The Great North Woods is haunted by authors, most of them safely dead (Frost, Kipling) or departed (Solzhenhitsyn). When I began this essay, J. D. Salinger was very much alive, pursuing his curiously irritating monasticism in upstate New Hampshire. And as I wrote, Salinger was busy unleashing his lawyers to attack his quasi-namesake, J. D. California, for proposing to publish a novel called 60 Years Later: Coming Through the Rye. 60 Years was intended to be a follow-up piece to Catcher in the Rye, featuring the original character, Holden Caulfield, as an old man (now named Mr. C). This entire conflict may have been a hoax, in fact, but the litigation was in keeping with Salinger's reputation. He was an artist who, if he were able to, would probably have had security guards from the New Yorker come around to our houses and burn our copies of Franny and Zooey. Current IPR law, happily, did not give him the right to do that. But it did protect his imaginary worlds from imaginary threats.

The intersection between narrative fiction and legal fiction is a comparatively new one. Newer still is the notion of legal protections for fiction. Until quite recently, the law has regarded all dramatic works and most other pieces of fiction as little more than a lineup of the usual suspects for pornography, sedition, and blasphemy. If they happened to be clear of those charges, they were of scant further legal interest. Until the 19th century, authors attempting to make money from their muses had a wide range of options, but these hardly ever included legally protected royalties. They could search for a patron, like Virgil; or sell tickets to performance events, like Shakespeare; or incorporate their writing into a larger and harder-to-duplicate piece of artwork, like Blake; or get a government sinecure, like Newton; or get real jobs, like almost everyone else. The works themselves, as economic entities, were given only feeble protection in the mind of the law, and no protection whatsoever in the minds of the police.

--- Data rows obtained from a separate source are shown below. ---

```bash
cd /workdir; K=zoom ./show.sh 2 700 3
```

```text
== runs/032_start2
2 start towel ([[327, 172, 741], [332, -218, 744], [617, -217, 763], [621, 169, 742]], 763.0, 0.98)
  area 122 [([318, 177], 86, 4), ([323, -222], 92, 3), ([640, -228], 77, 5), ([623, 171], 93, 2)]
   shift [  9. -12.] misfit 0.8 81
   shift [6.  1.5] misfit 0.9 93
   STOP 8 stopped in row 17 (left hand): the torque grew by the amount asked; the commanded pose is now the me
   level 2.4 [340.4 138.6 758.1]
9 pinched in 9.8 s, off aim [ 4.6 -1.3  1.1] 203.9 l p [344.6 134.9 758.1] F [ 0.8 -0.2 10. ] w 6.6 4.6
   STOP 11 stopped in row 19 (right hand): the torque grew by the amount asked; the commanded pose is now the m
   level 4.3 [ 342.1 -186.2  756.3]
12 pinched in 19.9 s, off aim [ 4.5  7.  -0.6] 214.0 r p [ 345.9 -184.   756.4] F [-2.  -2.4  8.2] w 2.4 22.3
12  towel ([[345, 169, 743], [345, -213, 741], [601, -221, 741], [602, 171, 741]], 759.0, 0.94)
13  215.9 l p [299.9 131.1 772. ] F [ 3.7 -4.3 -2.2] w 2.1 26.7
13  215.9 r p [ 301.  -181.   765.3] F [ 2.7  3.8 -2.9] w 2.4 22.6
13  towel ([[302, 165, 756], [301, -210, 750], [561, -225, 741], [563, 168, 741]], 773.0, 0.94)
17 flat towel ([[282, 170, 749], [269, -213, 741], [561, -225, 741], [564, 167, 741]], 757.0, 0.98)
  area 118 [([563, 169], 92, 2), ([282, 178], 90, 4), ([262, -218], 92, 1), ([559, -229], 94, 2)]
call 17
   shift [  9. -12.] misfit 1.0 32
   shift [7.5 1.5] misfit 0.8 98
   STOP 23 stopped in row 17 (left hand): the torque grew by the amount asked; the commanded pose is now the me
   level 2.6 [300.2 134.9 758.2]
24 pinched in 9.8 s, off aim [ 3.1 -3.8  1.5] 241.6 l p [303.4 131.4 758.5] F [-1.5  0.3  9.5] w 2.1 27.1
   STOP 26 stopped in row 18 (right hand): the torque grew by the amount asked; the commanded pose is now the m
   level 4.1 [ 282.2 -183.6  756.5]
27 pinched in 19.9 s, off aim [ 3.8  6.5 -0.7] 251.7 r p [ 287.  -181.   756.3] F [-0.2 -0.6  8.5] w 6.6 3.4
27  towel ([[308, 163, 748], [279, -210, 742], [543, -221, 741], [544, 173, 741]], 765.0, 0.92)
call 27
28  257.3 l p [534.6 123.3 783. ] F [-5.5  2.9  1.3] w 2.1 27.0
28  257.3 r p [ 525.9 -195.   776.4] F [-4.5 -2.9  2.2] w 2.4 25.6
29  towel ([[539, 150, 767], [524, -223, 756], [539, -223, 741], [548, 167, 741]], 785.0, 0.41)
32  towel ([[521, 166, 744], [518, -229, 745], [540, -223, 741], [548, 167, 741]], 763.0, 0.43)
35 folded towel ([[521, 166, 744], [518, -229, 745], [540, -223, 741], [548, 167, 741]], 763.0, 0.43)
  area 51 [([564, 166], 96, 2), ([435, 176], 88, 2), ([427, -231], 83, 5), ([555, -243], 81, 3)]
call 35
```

And literature went on, of course, quite merrily. To quote Gillian Welch, “We're gonna do it anyway / Even if it doesn't pay.” But her bitterness occurs at a rare point in history, when a (comparatively small number) of musicians could aspire to make a livelihood off selling contractual rights to their music, rather than performing it. Already, there is every sign that this state of affairs will not last long, and musicians will be the first ones up against the wall. But they're used to it.

For the present moment, we are deeply engrossed in these abstractions of content, wherein an author who publishes a novel thereby secures a plausible legal claim against the publication of a completely different novel, whose author will not even be born for a quarter century. As if the imagined worlds of fiction are a kind of gold rush, complete with claim jumpers and real-estate agents. Now, please note that there is no economic rationale here, no 'taking' in a tangible sense. It is absurd to suppose that the publication of 60 Years could do anything but boost the sales of Catcher in the Rye. The taking is of an imaginary asset: the Holden Caulfield persona.

Legal cases of this nature are intended to put heads on posts, to keep at bay the “barbarians” who are, in this case, fanfic authors. Now, when I hear the horrible little internet-ism “fanfic,” I have a very specific vision, and it is not a pleasant one. I see websites seething with a morass of indistinguishable horrible stories, all of them about the same set of characters, whose personas and environment have already been fashioned by much better authors, freeing the fanfic writers for the simple choreography of sex or violence or ego with an arsenal of ready-made puppets. I see unspeakable things being done to innocent maiden apostrophes. I see the over-wide paragraphs demanded by browser windows, which somehow ruin even the most orphic prose. I see multi-colored background images tiled underneath the text, as if the whole thing is some perverse experiment in finding the breaking point of the human eyeball. And I am talking about prose, here. The poetry, brilliantly original free verse, all of it center-aligned.....oh god, I cannot even talk about the poetry.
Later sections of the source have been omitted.